Duplex stainless steels in the pipe production - a historical review and new findings

    From exotic material to commodity

    ...continuation of our previous newsletter

    Duplex stainless steels


    Weldability of Duplex Stainless Steels during Pipe Production
    All common arc welding processes are applicable during the production of welded pipes made of duplex stainless steels. If the process is applied without filler metal, as in mechanized TIG and Plasma welding, electron beam or laser beam welding, special precautions need to be taken. The high cooling rates after electron beam and laser welding affect the ferrite/austenite transformation and are beneficial for an equilibrium ratio of ferrite and austenite. However, should the cooling rates be too high, a surplus of ferrite in the weld can be developed resulting in a reduction of toughness, ductility or corrosion resistance.
    Welding without filler metal is generally followed by a solution annealing in the pipe production.

    During inert gas welding processes, the use of nitrogen containing inert gases helps to balance the austenite/ferrite ratio in the weld. The austenite/ferrite ratio in the heat affected zone (HAZ) can only be influenced by means of a precise control of the heat input during welding. High temperatures during welding lead to ferrite formation in the weld area. During heating above 1,100 °C, the zone of stable ferrite is reached, which is transformed to austenite with
    an amount of 50 % during cooling. The degree of austenite formation is a kinetically influenced process, thus depending on the cooling rate. In order to achieve a balance of 30 to 65 % ferrite in the weld filler, metals with higher nickel contents - of up to about 2 or 5 % higher than the base metal - are commonly used.

    Chemical composition of duplex filler metals

    Chemical composition of duplex filler metals

    Welding Parameters are crucial
    The following parameters influence the ferrite/austenite ratio during welding:

    • the energy input per unit length
    • the interpass temperature
    • the chemical composition of the filler metal
    • the composition of the inert gas
    • the final heating after welding

    The arc energy during welding is directly influenced by the welding parameters (amperage, voltage and travel speed). During the mandatory welding procedure qualification, the threshold values are determined. The energy input per unit length has less influence on the ferrite/austenite ratio in the weld than the chemical analysis of the filler metal. However it significantly influences the grain size in the weld and heat affected zone (HAZ) as well as the austenite/ferrite ratio at the fusion line and the heat affected zone.
    The maximum allowable interpass temperatures, as published in the literature, are:

    • 150 °C for lean duplex stainless steels,
    • between 175 and 250 °C for standard duplex stainless steels and
    • maximum 150 °C for superduplex stainless steels.

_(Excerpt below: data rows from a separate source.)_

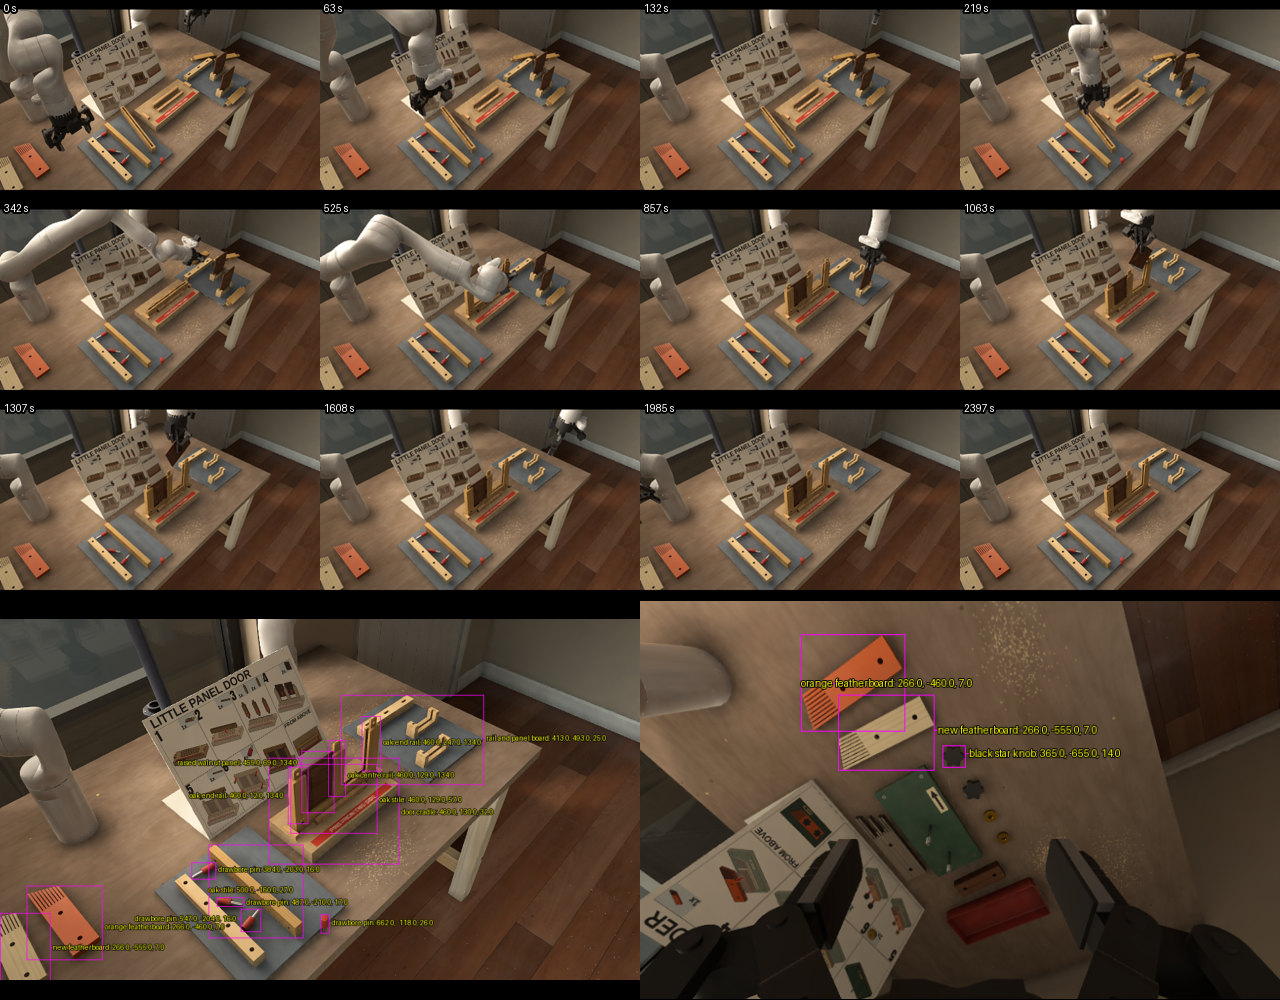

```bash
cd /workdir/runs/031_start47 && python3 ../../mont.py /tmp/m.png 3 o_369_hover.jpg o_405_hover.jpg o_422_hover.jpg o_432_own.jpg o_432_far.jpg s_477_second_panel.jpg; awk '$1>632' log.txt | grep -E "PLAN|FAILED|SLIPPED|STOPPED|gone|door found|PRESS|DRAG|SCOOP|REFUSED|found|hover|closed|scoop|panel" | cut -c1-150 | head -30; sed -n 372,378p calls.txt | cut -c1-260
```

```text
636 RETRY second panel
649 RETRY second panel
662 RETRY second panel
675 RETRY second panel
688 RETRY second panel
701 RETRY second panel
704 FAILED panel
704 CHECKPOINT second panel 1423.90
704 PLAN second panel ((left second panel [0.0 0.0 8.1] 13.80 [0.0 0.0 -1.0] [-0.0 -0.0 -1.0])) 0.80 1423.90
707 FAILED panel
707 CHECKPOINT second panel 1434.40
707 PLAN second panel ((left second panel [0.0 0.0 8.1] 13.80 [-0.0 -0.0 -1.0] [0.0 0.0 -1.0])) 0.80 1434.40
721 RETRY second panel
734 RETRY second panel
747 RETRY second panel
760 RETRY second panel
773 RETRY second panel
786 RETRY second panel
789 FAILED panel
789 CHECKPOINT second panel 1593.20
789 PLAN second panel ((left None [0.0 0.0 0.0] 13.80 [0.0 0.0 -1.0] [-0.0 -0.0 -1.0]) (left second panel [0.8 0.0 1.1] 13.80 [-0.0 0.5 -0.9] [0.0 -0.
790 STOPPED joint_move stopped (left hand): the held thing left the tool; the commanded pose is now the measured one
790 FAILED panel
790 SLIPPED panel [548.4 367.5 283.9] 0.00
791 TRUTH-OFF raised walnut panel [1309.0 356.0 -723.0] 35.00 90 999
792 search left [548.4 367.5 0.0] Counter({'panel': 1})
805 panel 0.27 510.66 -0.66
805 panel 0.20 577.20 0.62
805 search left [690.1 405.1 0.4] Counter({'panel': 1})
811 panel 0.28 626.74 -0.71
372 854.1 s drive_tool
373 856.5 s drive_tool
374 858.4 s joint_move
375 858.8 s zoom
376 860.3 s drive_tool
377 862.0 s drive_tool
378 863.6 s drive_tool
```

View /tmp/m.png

    From that, it can be concluded that lean and superduplex stainless steels with a chemical composition near the thresholds of austenite/ferrite duplex stability show less tolerance towards the allowable interpass temperatures. Today, the chemical composition of filler metals is designed in order to suppress ferrite formation in the weld. Due to an increased nickel content of 9 up to 11 % Ni, the austenite ratio in the weld lies above the base material.

    Using Shielding Gases
    Shielding gases with 1 up to 3 % nitrogen in argon or helium support the austenite formation and increase the pitting resistance in the weld. Unfortunately, during TIG welding with shielding gases containing nitrogen between 2 and 3 %, the Tungsten electrode shows a reduced life time. Additionally, the risk for pores in the weld increases with the nitrogen content in the shielding gas. 1 up to 2 % nitrogen in the shielding gas has been proven to be an excellent compromise for a trained welder. The welding of higher wall thicknesses with several layers may transform the austenite/ferrite ratio to austenite. In this case the pipe should be protected with a nitrogen containing gas from the inside.
    Solution annealing after welding is always beneficial to adjust the optimum structural properties of duplex stainless steel. In cases where mechanized TIG or Plasma welding processes are applied, it is recommended to use argon/helium gas mixtures. Argon/helium gas mixtures containing amounts of nitrogen combine the beneficial effects of balancing ferrite and austenite: increasing the weld velocity, increasing the pitting resistance in the weld as well as reducing weld defects such as pores and increasing the service time of the Tungsten electrode.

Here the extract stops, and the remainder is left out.